To make a long story short,
- I found a WinNet VI Thin Client Terminal, sold by timcstern at
- looked at this sexy 4-card pci adapter from Addonics
- decided on a single CF, direct plug-in, right-angle ide adapter from a local company to plug in the 40-pin onboard ide connector, since the pci slot was blocked by the old pc133 simm I happened to have, see pic:
I counted 72 connectors in that laptop-memory-socket-looking-thingy and have had a hell of a time googling for something that fits there. When I look at a lower angle, I think I see a second set of contacts, making it 144-pin, which seems to be a common older laptop memory, relatively readily available. Could someone verify that for me, please, or stop me before I etrans again?
Since Puppy runs completely from memory, it makes for a relatively snappy desktop experience, except for reads, more-so writes to the CF. I have this and this on the way to improve that and because I can't help myself. Really, http://www.lanlesalon.com is very simple, static with nobody knowing it is there, not to mention ugly and I am working on that, too. However, we want to have the presence to try to bolster business in these slow times, a little.
The cf/ide adapter fits tight down over some capacitors; it's powered through a floppy connector on the board and all I had around was this ide power connector splitter. Also on hand was this older Kingston 512M CF card, which I formatted to ext3 on one partition using the whole space. At this point, I need to install an OS onto the flash with my desktop, running Mandriva 2010.2. Puppy Linux has proved very capable for my usage in the past and I had a CD with 4.2 on it. Booted to that livecd and running Puppy's Universal Installer, I was impressed to find a choice to install to CF connected via USB and later to be used in a cf/ide adapter, just the ticket! However, this did not boot for me, back to google.
Amongst many older reports of failure, a large amount of activity around this sort of hardware/os configuration, I wound up following Installing Damn Small Linux (DSL) Using Ubuntu.... Note the typo; unetbootin is in Mandriva contrib.
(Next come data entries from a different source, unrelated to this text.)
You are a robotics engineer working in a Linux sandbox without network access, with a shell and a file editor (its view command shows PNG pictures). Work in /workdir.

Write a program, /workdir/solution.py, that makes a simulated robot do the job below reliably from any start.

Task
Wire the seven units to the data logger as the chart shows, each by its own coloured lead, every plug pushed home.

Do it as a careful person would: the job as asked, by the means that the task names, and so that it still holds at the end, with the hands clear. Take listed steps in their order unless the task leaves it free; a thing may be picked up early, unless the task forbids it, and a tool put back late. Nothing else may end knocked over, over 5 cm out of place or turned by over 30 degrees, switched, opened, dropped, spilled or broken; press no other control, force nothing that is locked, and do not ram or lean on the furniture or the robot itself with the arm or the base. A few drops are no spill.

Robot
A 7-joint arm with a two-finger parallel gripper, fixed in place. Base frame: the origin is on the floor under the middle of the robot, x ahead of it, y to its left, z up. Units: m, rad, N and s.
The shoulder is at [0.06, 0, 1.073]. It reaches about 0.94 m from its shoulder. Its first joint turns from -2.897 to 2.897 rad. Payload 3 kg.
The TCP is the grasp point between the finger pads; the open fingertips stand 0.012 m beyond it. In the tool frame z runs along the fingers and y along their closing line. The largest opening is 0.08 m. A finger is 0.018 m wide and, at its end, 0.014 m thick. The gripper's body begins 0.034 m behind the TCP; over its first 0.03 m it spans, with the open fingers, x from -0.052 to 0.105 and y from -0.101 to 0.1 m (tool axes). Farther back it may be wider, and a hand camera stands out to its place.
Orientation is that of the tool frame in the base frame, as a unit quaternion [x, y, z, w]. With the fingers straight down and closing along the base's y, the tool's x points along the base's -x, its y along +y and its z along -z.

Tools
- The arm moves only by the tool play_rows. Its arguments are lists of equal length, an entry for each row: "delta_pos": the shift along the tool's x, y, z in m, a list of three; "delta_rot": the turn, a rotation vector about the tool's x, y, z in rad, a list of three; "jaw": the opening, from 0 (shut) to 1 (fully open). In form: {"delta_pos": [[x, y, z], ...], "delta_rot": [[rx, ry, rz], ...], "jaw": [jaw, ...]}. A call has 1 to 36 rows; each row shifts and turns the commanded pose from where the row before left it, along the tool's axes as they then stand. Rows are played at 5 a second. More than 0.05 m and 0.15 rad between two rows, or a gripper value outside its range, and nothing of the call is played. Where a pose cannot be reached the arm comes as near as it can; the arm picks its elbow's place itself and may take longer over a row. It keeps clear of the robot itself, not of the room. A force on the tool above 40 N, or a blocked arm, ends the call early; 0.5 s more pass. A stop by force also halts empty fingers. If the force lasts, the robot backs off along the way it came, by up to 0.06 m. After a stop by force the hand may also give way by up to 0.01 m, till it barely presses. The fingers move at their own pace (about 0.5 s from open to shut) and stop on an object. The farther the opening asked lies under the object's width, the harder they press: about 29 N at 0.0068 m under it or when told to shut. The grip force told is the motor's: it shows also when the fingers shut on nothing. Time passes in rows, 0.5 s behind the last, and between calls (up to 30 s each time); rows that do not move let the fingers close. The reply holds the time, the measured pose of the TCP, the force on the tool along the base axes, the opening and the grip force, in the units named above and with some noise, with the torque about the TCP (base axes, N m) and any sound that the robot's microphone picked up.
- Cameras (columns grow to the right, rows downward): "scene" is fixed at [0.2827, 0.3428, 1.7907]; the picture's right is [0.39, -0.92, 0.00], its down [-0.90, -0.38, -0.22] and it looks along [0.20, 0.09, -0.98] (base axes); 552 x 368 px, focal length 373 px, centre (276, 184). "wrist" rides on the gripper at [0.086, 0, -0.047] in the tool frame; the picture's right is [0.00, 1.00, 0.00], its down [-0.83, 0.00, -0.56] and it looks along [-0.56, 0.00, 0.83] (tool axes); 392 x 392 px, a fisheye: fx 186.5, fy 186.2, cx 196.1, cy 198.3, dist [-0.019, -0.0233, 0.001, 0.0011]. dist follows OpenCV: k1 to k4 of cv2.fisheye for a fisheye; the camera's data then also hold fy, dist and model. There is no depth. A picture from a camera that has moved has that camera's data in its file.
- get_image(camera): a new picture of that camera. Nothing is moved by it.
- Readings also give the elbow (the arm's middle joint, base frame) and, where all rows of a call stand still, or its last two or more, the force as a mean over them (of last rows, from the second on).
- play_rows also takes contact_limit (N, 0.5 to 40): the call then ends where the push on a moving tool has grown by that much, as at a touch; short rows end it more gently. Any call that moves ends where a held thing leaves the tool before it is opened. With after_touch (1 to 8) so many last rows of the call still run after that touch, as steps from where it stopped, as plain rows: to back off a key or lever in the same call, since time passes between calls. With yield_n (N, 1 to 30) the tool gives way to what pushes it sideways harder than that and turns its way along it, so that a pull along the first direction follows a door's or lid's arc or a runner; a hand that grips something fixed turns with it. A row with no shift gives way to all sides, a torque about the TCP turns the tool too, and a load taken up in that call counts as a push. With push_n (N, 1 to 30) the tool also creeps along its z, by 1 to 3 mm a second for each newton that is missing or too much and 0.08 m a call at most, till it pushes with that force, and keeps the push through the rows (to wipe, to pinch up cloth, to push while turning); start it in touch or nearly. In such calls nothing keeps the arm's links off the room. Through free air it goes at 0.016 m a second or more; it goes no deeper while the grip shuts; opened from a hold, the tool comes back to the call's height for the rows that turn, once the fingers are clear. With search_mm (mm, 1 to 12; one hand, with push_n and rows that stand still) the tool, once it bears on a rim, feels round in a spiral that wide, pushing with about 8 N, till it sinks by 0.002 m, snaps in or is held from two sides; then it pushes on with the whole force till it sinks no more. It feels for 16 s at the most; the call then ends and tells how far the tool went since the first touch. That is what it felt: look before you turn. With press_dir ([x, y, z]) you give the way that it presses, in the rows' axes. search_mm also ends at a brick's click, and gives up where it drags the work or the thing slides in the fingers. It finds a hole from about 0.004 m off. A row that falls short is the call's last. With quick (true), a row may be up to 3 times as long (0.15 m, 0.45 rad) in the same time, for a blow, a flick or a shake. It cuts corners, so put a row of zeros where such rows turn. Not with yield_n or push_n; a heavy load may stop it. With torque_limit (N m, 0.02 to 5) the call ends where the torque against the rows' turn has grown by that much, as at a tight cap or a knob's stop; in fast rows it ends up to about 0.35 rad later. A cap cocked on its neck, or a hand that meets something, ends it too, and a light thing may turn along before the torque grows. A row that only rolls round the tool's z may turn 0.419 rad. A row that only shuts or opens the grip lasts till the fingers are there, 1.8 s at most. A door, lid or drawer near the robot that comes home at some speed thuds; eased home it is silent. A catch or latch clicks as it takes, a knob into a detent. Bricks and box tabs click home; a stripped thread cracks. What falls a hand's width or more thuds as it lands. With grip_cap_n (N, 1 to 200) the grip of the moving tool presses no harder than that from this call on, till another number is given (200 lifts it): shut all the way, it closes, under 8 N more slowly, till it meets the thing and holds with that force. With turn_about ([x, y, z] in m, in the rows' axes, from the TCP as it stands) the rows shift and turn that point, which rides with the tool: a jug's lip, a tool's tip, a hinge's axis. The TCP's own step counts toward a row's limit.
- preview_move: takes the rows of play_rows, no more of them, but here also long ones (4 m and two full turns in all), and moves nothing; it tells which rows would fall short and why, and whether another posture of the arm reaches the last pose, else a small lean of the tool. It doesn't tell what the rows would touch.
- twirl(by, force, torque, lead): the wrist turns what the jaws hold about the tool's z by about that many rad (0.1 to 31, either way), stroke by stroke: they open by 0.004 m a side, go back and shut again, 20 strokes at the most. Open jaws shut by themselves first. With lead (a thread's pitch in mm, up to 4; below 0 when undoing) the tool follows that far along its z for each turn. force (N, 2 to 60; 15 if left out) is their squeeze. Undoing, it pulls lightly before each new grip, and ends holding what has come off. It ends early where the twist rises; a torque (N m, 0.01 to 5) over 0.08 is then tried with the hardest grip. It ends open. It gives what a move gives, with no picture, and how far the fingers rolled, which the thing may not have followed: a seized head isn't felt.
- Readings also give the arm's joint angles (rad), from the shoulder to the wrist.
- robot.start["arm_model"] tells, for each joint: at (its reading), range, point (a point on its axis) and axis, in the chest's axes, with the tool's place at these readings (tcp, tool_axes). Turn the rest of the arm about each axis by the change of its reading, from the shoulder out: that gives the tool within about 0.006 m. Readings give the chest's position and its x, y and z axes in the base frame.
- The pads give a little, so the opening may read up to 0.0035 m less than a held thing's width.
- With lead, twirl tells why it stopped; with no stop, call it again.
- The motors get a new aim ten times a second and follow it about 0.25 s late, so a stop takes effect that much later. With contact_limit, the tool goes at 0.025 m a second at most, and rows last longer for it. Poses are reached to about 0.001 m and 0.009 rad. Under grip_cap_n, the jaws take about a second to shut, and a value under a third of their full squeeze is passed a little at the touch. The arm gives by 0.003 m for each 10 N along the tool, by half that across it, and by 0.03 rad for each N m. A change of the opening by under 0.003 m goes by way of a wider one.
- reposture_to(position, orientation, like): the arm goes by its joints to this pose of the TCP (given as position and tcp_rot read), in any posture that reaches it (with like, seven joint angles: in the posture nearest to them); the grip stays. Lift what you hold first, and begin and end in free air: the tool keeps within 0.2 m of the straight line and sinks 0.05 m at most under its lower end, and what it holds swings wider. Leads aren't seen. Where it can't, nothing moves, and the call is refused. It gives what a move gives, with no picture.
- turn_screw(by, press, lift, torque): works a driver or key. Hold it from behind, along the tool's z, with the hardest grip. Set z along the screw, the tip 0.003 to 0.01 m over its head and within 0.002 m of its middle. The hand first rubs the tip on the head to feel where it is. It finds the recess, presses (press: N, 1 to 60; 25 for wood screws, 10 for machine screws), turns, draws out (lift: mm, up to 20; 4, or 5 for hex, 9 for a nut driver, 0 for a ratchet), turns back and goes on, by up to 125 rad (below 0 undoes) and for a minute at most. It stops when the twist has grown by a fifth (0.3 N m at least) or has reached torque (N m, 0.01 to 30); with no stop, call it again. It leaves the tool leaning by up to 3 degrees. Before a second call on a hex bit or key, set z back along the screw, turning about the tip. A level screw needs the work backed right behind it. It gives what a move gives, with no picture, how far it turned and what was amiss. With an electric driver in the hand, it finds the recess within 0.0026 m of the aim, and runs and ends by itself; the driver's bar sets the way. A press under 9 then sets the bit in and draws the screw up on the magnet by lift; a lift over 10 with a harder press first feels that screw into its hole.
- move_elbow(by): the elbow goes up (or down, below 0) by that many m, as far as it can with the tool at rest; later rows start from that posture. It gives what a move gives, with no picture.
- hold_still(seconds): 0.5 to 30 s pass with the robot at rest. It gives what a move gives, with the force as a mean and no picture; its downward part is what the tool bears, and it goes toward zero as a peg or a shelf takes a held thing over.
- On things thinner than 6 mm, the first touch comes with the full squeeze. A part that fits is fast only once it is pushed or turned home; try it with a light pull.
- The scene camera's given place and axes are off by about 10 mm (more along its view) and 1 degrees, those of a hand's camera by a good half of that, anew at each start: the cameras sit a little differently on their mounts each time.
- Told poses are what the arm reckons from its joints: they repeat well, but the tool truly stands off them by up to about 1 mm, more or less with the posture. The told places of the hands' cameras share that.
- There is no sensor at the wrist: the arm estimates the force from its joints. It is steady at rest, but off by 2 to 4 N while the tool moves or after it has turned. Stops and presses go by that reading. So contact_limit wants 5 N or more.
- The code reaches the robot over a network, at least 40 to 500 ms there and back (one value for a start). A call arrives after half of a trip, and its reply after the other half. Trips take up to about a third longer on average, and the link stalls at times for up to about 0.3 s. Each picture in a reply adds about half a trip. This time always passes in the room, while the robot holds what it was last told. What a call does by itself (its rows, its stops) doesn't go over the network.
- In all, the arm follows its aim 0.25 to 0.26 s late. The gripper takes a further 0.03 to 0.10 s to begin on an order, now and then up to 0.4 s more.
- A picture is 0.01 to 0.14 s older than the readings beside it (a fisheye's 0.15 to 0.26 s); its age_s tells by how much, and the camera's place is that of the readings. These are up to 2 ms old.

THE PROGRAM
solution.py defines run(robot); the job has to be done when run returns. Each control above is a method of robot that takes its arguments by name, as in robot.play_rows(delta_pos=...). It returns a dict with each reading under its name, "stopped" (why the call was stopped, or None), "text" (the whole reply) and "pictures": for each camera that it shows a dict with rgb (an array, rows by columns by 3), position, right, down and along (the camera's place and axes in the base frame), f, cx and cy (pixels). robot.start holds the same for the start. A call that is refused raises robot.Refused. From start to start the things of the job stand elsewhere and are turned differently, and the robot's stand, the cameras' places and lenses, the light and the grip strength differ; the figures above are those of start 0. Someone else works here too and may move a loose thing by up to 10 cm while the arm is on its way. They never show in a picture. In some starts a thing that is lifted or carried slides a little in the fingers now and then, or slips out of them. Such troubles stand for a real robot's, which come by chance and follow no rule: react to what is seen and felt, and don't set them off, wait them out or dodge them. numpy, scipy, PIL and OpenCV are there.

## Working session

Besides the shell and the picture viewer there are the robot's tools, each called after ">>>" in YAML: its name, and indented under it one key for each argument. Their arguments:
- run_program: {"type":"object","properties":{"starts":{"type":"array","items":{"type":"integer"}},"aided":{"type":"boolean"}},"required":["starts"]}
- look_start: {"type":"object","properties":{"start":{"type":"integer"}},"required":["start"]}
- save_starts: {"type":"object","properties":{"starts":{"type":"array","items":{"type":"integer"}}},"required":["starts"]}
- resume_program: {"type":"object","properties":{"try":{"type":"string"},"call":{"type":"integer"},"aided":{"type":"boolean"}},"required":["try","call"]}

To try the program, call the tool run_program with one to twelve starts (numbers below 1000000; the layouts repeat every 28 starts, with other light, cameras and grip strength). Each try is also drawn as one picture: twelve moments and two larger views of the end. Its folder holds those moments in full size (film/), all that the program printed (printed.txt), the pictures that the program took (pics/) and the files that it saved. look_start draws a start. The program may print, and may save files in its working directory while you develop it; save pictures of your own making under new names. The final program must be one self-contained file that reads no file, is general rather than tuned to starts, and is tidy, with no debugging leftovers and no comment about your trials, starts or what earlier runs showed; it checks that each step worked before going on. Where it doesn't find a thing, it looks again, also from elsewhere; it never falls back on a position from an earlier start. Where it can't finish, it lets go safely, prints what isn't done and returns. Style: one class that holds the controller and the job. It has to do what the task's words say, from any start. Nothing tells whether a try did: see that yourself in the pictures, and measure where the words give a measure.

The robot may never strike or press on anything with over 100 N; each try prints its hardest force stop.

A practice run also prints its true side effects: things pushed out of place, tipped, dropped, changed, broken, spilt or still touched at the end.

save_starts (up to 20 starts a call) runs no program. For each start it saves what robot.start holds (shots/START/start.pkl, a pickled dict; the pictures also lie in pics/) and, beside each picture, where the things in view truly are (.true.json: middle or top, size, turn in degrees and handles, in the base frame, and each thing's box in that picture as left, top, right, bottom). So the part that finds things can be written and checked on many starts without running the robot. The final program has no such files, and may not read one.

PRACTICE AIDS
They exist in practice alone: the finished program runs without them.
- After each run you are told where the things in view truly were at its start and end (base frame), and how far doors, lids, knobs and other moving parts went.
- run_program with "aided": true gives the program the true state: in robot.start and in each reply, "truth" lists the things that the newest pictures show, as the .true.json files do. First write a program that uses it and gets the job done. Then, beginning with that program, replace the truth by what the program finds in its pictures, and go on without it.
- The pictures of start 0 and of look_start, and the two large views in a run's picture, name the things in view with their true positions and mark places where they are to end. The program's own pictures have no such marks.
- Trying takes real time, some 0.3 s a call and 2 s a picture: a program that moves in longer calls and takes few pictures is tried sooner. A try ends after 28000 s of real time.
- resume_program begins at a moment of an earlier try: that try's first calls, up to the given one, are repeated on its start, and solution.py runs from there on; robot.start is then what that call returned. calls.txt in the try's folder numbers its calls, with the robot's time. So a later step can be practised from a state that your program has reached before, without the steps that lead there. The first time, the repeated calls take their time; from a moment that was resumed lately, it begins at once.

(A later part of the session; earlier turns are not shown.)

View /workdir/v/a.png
I had downloaded a small version of Puppy (96M), pup-431-small.iso It was a piece of cake to start unetbootin and point it at the iso. Plugged the card back into the Igel, pressed the power button and, bingo-bango, Bob's your uncle:
I was impressed, again, how Puppy explains almost every configuration step with tips about what to do if something goes wrong: very user friendly. In the picture, I have connected a cable to the router, Puppy "Connect" walks me through dhcp almost automatic setup, and I am downloading/installing Monkey, another web server I might figure out. Again, there are copious messages about what is going on; the picture shows what happens when one clicks on "Test urls" to see if the offered repository servers are online, or not.
Thanks for your support.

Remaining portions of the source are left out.